Many people have recently asked me: what is Mandarin? Is it fun to learn? How many years do I need to devote to learning it?

Of course, the answer to all of these questions is "no." Why? Well, let me explain each one separately.

What is Mandarin?

Mandarin is a complex language in the Sino-Tibetan language family. It is composed of sounds, grunts, and spitting and mastery of all three takes persistence, patience, and intelligence (indeed, if you are stupid, or an idiot, I do not recommend trying to learn Mandarin). It is spoken or understood by roughly one quarter of the world's population and is not at all related to Slovenian.

Is it fun to learn?

As any well trained EFL professional will tell you, learning languages is fun. This is a great big lie. Learning languages is hard and it hurts both your brain and your spleen. If somebody honestly believes learning languages is fun then they're obviously not aiming for fluency and are instead learning all the swear words they can.

How many years does it take?

Many people have compared learning Mandarin Chinese to climbing a mountain. This is a very accurate comparison, as in both instances, if you are inexperienced or stupid, you will probably die before reaching your goal. That being said, my answer to this question is at least one, but probably ninety years.

The Boisen-Hegelbauminen Stages of Learning Mandarin Chinese

For those of you smart enough to be able to tackle Mandarin and dumb enough to actually try it, let me give you an introduction to something known as the "Boisen-Hegelbauminen Stages of Learning Mandarin Chinese." The six stages were thought up one hundred years ago by Boisen-Hegelbauminen, a German watch manufacturer fluent in German, Italian, and Dutch.

1. East-Asian Fetishist Stage: Everything about Asia is mystical and cool and gives you funny feelings in your toes that you can't understand. You determine that you have to learn an East Asian language. You choose Chinese because you are a total fucking nerd, but you don't like anime, and Korea has always bored you.

2. College Chinese: You learn a lot of things that are totally useless.

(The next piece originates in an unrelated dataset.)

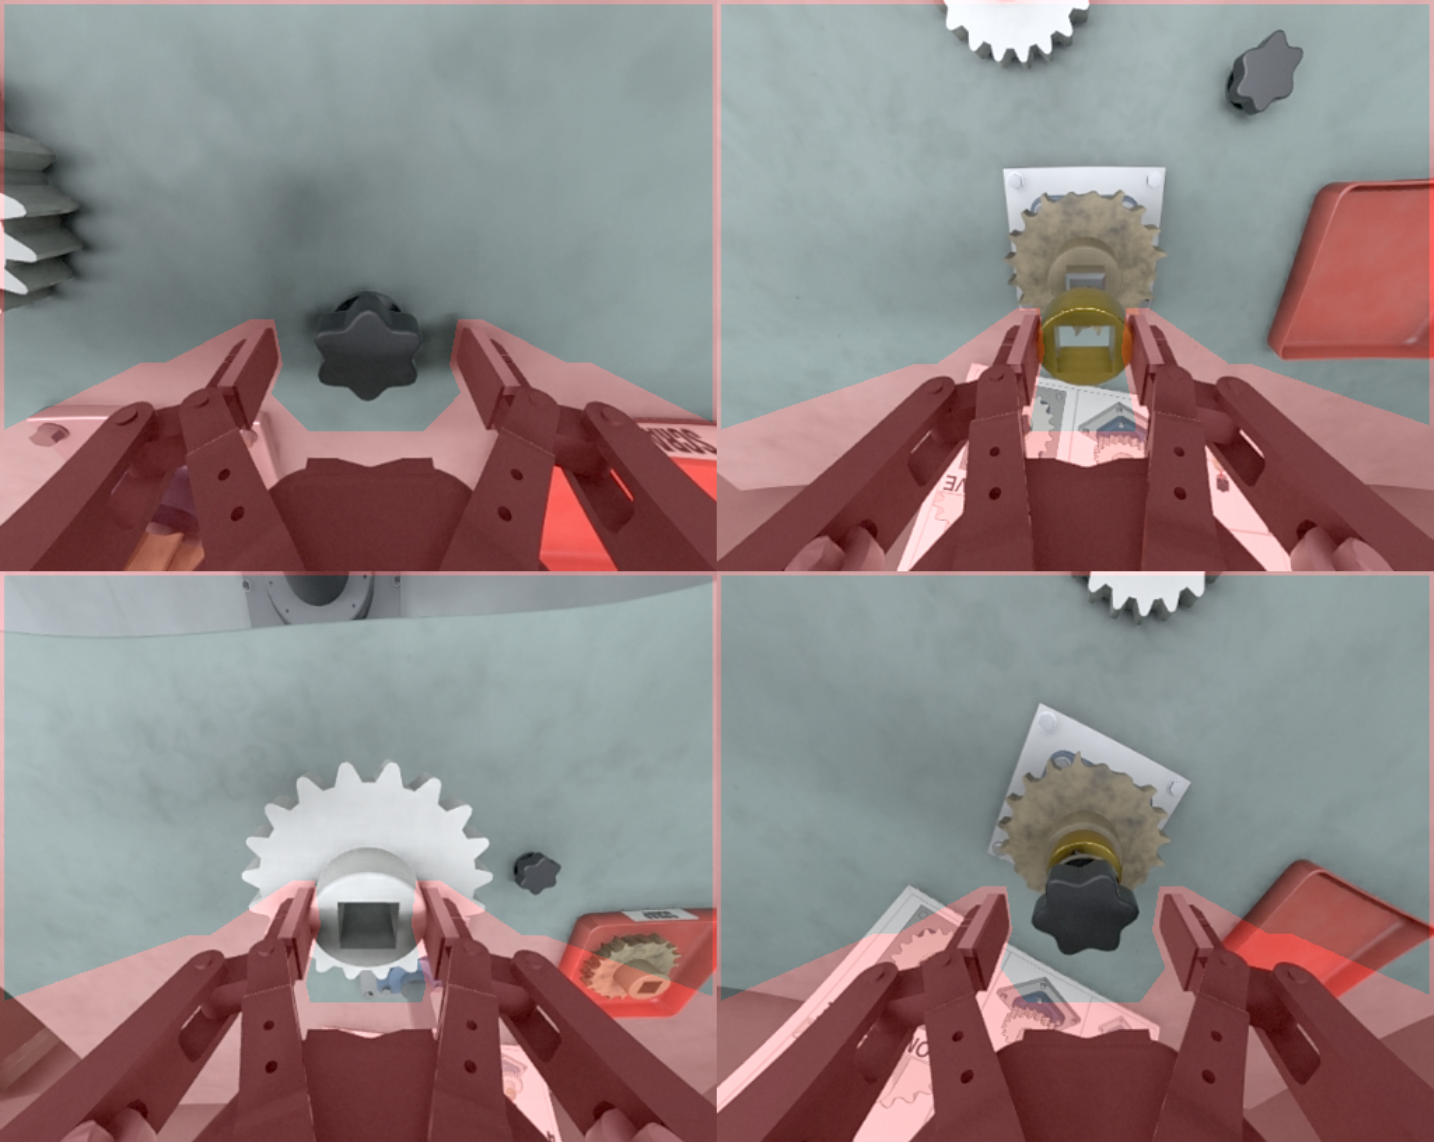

Your Chinese sucks. Snobs like me hate it when you talk because it sounds so awful. We put you down whenever we can. Everyone would be happier if you just gave up.

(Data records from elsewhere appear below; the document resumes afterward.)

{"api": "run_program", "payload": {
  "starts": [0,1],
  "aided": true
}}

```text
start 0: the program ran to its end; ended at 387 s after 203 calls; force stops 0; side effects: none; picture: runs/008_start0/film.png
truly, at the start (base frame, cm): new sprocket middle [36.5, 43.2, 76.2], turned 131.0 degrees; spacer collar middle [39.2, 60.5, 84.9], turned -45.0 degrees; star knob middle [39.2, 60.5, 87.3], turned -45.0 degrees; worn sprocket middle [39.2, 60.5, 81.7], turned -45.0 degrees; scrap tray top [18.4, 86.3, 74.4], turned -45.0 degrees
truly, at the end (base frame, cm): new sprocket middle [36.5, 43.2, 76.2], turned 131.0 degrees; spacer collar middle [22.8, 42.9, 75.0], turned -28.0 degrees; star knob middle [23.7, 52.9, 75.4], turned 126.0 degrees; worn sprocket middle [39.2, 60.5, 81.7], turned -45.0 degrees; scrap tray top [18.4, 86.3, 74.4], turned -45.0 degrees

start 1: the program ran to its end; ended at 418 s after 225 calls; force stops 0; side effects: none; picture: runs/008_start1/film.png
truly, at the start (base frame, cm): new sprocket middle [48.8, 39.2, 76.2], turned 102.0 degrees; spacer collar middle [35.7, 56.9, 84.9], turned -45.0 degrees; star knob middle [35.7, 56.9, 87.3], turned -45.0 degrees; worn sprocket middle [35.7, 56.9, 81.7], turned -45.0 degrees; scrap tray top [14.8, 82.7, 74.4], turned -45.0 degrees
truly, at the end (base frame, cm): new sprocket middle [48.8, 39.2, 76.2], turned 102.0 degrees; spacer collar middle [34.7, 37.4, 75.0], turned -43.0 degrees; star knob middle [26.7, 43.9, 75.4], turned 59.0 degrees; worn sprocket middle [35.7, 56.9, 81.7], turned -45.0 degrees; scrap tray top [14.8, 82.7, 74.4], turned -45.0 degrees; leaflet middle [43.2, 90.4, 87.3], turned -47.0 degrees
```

3. Move to China: You either get accepted into a language program or pretend to be an English teacher, like me. Now you think your Chinese is good solely because you're living here, while, in fact, it has gotten worse. This is because you believe in the myth that "language immersion" without hardcore studying somehow results in rapid acquisition of a language and moreover, that you are actually immersed in Chinese in China. You are not. You are immersed in bad English and your own wretched vocabulary, which is good for pointing at things and then adding an adjective or two.

4. Nine: Suddenly you realize that actual mastery of the language is an exhausting, labor intensive process that will absorb many of the remaining years of your life. Either you give up or you go full steam ahead. If you don't give up and instead keep pushing yourself, you will suddenly start making actual progress, but will also realize that each step forward does not get you observably closer to your ultimate goal.

5. Yellow-Green: You can have conversations. People like talking to you and you like talking to them. Learning the language actually is fun now, because you can actually use it to talk about things. Fluency is just around the corner, by which I mean fluency is still two or three years of endless toil away.

6. Bill Cosby: You can finally speak Chinese fluently. Everyone applauds your perseverance, intelligence, and good looks. You turn on Chinese television and watch it for four hours straight, understanding everything. You realize you have just wasted 5-6 years of your life. Realizing this makes you hungry, so you go eat some twice cooked pork. You reflect on the meaning of the word "barnacle."

So, that's what you can expect while learning Mandarin Chinese. I hope it makes you despondent and contemplate giving up before you begin. Currently I am at stage 4.5. I am eagerly awaiting my ascendancy to stage five. If you would like to help me in my goal of reaching the yellow-green stage, please send me money. Thank you.

Addendum: I should also note that there is another outline of the stages to learning Mandarin here, but it's not as good as the Boisen-Hegelbauminen system, as it clearly lacks a Bill Cosby stage.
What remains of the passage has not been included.